The defendant Roff became owner of the premises through a quitclaim deed from Cyrus C. Sterling and wife, bearing date December 15, 1911. The consideration was mentioned therein as “one dollar and other considerations.” When this conveyance was made to Mr. Roff, the lands were incumbered by two mortgages, the first having been executed to one Joseph Ferguson on April 1, 1909, for $6,000, and interest, and the second to Vance McCreery, on September 28, 1909, for $3,500, and interest. Both were duly recorded. Mr. Ferguson having died, one Charles A. McLees, as the executor of his will, proceeded to foreclose the first mortgage by advertisement, under the statute, and on the foreclosure sale bid in the property as such executor, receiving a sheriff’s deed thereof, bearing date October 15, 1913. After the sale, and before the period for redemption had expired, that is, on the 9th day of July, 1914, Vance Mc-Creery, the complainant, to protect his second mortgage, purchased all of the rights of the executor under the foreclosure sale, paying him $6,647.15, the amount of his bid, with interest, and taking from the executor an assignment of the first mortgage, together with a quitclaim deed of the lands. The deed included an assignment of the executor’s rights under the foreclosure, in the following language:

“And I also assign, transfer and set over all my right, title and interest to the proceedings in foreclosure of the aboVe-described mortgage together with all and singular, the hereditaments and appurtenances thereunto belonging or in any wise appertaining.”

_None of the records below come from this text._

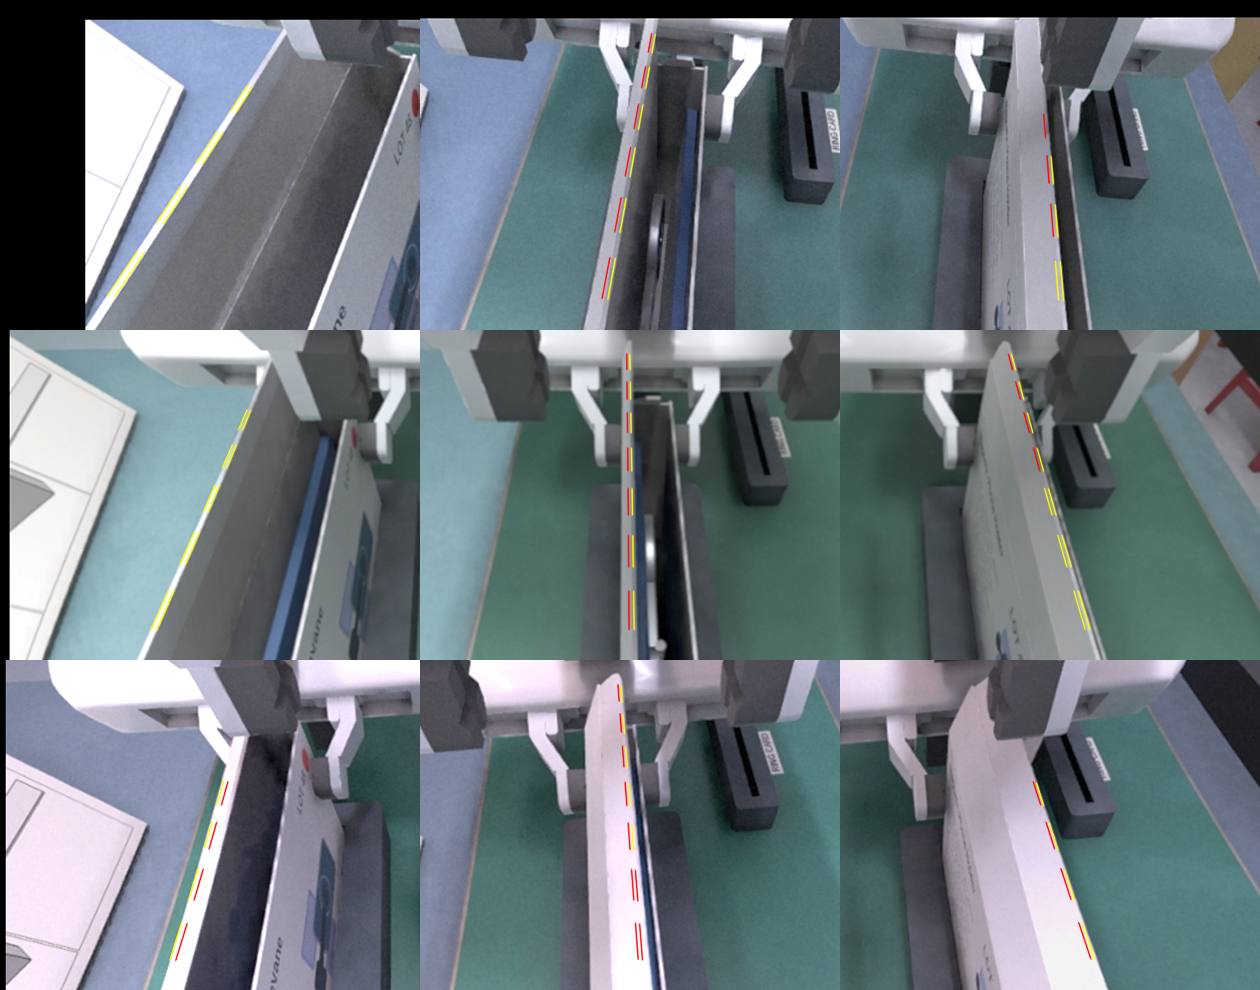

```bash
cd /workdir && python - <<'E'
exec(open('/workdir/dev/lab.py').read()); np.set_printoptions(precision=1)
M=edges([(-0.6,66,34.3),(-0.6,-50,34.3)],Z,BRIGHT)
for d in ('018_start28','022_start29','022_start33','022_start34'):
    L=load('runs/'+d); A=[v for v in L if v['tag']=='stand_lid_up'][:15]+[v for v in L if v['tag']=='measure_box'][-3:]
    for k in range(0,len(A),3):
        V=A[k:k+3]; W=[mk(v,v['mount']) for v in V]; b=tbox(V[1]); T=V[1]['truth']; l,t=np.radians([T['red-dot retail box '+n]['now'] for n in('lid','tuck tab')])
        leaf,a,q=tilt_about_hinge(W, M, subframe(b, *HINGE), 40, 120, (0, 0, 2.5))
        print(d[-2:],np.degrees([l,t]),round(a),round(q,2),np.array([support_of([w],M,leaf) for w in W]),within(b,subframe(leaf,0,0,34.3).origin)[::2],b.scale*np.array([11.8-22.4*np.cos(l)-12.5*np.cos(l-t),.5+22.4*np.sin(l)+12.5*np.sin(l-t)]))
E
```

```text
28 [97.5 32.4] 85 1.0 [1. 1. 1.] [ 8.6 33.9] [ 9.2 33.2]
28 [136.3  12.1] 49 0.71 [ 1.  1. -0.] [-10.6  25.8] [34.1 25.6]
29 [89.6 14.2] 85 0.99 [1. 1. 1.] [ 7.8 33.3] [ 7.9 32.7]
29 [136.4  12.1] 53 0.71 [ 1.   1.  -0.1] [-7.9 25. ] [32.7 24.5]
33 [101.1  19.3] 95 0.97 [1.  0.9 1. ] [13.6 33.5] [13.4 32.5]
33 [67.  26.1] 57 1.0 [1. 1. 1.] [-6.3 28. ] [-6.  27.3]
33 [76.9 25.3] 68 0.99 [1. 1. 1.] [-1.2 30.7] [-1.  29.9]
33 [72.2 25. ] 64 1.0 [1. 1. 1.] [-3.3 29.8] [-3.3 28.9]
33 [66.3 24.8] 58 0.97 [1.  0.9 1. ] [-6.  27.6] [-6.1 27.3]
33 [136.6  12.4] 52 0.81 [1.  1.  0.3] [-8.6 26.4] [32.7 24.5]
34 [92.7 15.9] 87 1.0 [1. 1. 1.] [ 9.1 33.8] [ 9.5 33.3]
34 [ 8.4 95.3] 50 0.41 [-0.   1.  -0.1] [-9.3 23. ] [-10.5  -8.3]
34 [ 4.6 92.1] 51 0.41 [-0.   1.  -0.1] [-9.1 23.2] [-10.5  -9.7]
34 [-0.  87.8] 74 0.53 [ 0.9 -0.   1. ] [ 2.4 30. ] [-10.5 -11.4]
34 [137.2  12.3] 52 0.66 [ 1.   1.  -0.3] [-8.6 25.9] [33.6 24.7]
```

[561]*561After the period for redemption had expired Mc-Creery served notice upon defendants to surrender possession of the premises, and following such notice began these proceedings before the circuit court commissioner, on the 26th day of October, 1914.

To the judgment of restitution in favor of McCreery, rendered by the commissioner, and affirmed by the circuit court, the appellant Roff urges the following objections: That the commissioner lost jurisdiction of the case by refusing to order security for costs; that the only right of McCreery, as junior mortgagee, was to redeem, and that he could not, by purchase from the executor, acquire for himself the benefits of the foreclosure and, through that proceeding, title to the land; that the deed from the executor to McCreery was void, inasmuch as it did not have the approval of the judge of probate, as required by 8 Comp. Laws, § 9361 (4 How. Stat. [2d Ed.] § 11072) ; that McCreery is es-topped from asserting title through the foreclosure proceedings because of a letter written by him to Roff under date of September 22, 1914, whereby the latter was deceived into the belief that McCreery did not intend to rely upon such title. These objections will be considered in their order.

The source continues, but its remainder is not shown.